Au cours de mes études de théologie, je fis une découverte qui produisit sur moi une forte impression. Du coup j’entrai, à la manière de l’explorateur, dans un univers nouveau, découvrant avec émerveillement la possibilité d’une harmonie entre vivants mariant la pensée et l’action en donnant sens et poids à l’existence quotidienne.

Je découvris que Schweitzer a apporté, bien avant la création d’associations humanitaires et d’ONG, une pertinence éthique au rapport au « vivant ». Plus que jamais, je crois, que son concept actif d’ « Ehrfurcht vor dem leben », rendu en français par « respect de la vie » ou « révérence envers la vie », trouve écho pour penser et agir dans notre monde où tant de déploiements technologiques ne produisent pas, somme toute, de grandes avancées dans le domaine du respect des droits de l’homme et, plus largement, du vivant.

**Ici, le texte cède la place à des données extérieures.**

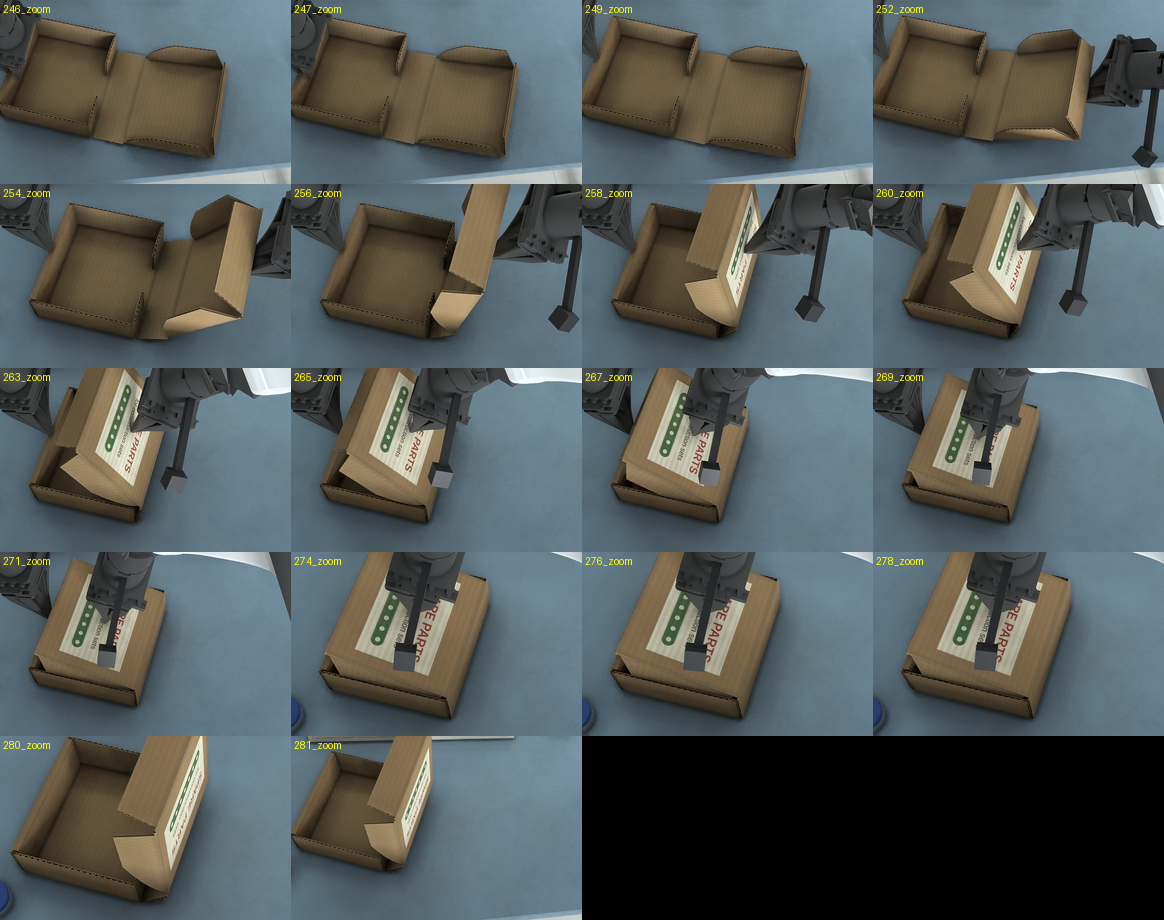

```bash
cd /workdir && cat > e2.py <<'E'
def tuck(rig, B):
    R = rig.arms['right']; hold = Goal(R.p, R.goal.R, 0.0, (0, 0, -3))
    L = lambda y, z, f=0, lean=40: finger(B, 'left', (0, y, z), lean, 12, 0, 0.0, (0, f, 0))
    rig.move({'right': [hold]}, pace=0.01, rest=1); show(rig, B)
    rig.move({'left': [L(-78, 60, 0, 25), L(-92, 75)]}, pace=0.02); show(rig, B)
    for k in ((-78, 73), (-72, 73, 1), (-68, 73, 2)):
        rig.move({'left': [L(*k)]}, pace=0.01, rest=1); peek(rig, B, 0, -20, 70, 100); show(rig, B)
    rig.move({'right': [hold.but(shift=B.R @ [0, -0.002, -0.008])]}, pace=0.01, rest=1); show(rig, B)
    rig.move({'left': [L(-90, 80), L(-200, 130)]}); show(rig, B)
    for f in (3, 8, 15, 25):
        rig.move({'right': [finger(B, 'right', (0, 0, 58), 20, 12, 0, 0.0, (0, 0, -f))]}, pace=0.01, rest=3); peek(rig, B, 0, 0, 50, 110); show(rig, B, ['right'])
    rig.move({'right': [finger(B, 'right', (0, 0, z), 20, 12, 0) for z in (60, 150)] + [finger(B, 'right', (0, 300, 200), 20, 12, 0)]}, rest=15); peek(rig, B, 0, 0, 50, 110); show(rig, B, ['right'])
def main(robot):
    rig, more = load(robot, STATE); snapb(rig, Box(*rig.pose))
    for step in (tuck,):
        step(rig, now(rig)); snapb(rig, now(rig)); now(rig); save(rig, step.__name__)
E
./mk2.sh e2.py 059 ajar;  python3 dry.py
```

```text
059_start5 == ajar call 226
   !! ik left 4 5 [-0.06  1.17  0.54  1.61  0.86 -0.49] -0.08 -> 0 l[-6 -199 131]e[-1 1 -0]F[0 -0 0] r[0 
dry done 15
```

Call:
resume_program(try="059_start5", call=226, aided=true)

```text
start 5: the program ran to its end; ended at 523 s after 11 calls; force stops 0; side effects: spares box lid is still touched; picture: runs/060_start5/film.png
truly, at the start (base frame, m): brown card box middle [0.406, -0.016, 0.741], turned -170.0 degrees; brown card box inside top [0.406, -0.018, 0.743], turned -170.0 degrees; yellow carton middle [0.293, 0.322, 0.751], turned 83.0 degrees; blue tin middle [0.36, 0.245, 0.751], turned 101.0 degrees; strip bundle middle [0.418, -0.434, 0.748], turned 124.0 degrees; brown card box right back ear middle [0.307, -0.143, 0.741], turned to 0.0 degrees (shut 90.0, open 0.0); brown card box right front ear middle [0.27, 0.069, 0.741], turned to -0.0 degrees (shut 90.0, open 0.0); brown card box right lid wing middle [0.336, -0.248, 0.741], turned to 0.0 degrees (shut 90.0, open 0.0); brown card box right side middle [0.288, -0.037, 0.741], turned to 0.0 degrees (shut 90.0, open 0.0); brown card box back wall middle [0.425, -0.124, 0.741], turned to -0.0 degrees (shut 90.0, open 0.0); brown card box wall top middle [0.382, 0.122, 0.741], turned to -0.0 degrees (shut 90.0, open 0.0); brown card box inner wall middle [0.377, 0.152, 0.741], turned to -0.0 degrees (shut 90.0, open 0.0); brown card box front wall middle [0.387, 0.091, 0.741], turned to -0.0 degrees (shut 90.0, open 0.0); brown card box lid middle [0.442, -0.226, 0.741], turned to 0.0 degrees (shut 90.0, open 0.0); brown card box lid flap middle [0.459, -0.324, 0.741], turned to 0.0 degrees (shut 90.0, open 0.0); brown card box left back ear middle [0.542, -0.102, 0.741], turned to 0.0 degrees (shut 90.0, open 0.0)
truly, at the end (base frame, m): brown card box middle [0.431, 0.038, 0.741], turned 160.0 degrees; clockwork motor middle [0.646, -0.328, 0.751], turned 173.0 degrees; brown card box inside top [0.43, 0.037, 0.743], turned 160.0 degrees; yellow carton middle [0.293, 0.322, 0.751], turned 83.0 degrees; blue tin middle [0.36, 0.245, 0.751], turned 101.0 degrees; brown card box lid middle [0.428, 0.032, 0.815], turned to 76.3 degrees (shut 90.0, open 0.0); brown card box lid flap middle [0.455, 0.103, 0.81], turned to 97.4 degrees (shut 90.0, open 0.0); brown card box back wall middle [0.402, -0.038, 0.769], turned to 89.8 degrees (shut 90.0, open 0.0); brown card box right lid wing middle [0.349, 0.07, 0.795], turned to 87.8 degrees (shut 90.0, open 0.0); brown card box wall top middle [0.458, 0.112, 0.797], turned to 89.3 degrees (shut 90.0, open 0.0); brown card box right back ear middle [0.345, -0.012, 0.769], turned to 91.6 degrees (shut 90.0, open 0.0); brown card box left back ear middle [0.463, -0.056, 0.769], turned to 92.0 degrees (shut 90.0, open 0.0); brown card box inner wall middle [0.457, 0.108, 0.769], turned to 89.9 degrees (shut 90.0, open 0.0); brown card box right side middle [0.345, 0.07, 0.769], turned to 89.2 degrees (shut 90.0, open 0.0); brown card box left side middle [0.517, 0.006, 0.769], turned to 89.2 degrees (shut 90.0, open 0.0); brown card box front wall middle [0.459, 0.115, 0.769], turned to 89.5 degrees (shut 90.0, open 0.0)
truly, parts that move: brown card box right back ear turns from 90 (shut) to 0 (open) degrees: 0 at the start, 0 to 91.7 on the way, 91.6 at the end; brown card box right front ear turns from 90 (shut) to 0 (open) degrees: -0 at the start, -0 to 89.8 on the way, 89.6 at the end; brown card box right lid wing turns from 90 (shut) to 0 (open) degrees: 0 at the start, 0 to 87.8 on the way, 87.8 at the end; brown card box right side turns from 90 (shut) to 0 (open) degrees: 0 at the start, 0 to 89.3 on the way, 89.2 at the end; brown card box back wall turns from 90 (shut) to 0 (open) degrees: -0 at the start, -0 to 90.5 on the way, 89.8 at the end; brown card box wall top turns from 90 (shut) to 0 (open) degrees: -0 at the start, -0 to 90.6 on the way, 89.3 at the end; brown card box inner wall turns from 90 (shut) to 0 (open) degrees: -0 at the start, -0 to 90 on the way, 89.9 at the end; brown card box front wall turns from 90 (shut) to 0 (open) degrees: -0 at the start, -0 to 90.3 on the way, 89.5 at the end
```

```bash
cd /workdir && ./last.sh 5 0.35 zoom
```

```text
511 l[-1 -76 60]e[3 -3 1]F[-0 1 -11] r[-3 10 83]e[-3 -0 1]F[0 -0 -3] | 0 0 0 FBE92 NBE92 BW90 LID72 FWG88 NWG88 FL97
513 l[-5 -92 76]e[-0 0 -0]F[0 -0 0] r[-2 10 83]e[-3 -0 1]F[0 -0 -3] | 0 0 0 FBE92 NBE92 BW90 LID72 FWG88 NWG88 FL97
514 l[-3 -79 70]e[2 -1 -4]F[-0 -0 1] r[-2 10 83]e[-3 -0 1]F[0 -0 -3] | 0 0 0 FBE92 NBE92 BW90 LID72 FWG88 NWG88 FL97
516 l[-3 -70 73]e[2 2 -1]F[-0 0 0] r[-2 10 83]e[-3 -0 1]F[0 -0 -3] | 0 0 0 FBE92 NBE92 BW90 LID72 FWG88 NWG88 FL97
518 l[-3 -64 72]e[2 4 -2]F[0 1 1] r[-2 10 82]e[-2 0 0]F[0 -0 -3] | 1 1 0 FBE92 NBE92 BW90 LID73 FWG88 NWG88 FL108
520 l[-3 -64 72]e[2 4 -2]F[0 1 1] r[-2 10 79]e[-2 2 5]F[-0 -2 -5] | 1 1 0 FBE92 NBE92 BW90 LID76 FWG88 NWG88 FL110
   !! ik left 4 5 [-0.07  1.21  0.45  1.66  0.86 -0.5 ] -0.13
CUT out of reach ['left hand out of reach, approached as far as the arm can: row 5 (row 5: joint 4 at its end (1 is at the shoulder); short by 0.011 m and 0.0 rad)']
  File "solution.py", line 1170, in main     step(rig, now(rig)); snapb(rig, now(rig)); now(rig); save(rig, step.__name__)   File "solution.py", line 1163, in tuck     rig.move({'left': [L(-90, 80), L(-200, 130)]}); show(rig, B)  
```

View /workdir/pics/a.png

 « Je suis vie qui veut vivre, entouré de vie qui veut vivre. Chaque jour et à chaque heure cette conviction m’accompagne. Le bien, c’est de maintenir et de favoriser la vie ; le mal, c’est de détruire la vie et de l’entraver. » (La civilisation et l’éthique, éd Alsatia, 1976)

Ce qu’apporte Schweitzer, c’est une proposition éthique qui dépasse la seule réflexion et n’en reste pas à l’intention mais qui implique un effort, un travail, un engagement. Une éthique qui engage une volonté de vivre en relation respectueuse avec toute forme du vivant. Il s’agit bien d’une volonté engagée dans le sens où nous nous trouvons inscrits dans une lutte de tous les instants pour reconnaître que toute forme de vie réclame respect et révérence. Si cette volonté de vivre s’impose sans cesse à ma conscience, si elle fait surgir en moi le bonheur immédiat, si je m’applique à conserver cette existence menacée par tant de vents contraires, alors j’intègre, par l’effort de la pensée, la nécessité de respecter toute volonté de vivre autour de moi.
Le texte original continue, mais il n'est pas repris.